We had a wild night in the backyard. It all began with this guy:
You see the snake? I know, he disguises himself amongst all those hoses. That is not what I was expecting to find when I went to reach in and turn on the sprinklers. I found him about a week ago. After screaming, dropping the lid on, and running, I somehow blocked him out of my mind. A week later Matt goes back to find a much skinnier snake who had been locked in. Apparently, not long enough. He still moves. My brother in law has convinced me that he is just a gardner snake and that there is absolutely no way he can eat Boss.

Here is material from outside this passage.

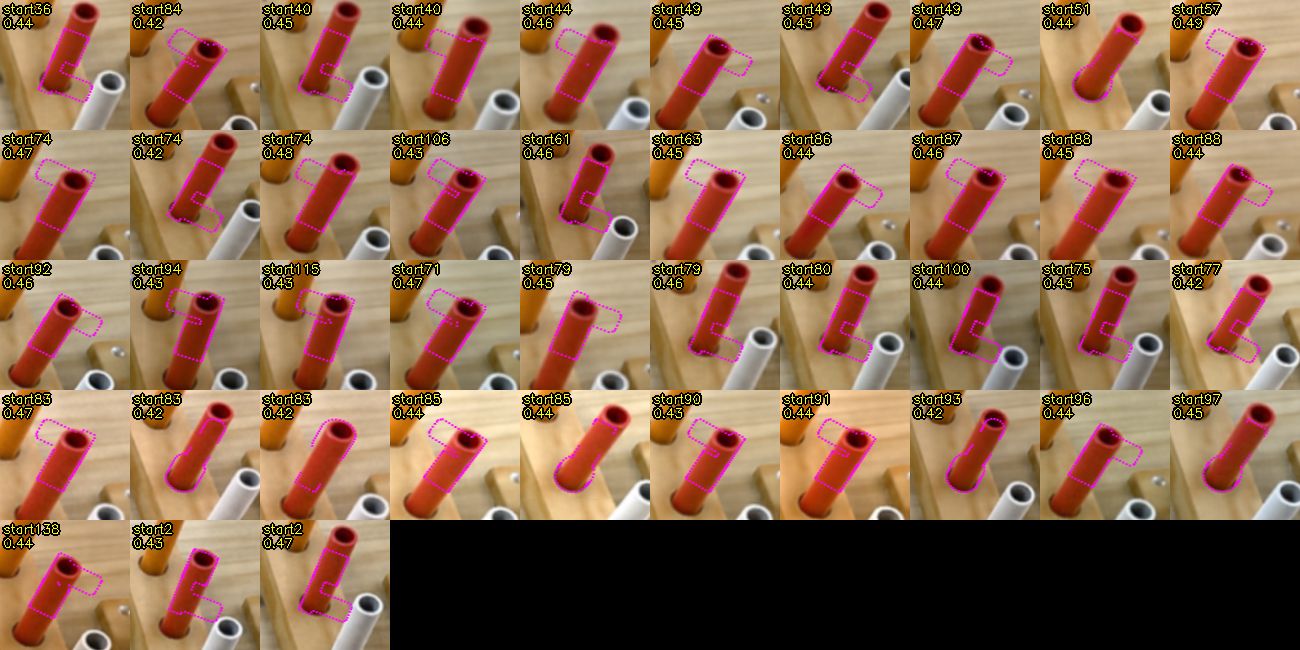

They released him back into the back yard. EEK! He's probably sleeping under my window as we speak. After dealing with Lucifer we moved to the deck where we were enjoying the fireflies and sweating a bit. I look up to see what looks like a hawk, eagle, flying dinosaur? Matt informed me it was an owl. Anyway, about two seconds after gawking at the bird we were ambushed. Yes, shratnel was pounding our deck. POOP EVERYWHERE. It looked like a flock of one hundred geese came by. This poor bird has issues. It covered the deck. Keep in mind our deck is approximatley fifteen feet long.
It missed me only by inches. Hear this Pooping Owl and Lucifer: My backyard is for wrinkled dogs (Boss), bunnies, and cute birds that flutter and sing. If I see you back here again I'm going to have Mema visit with her pellet gun.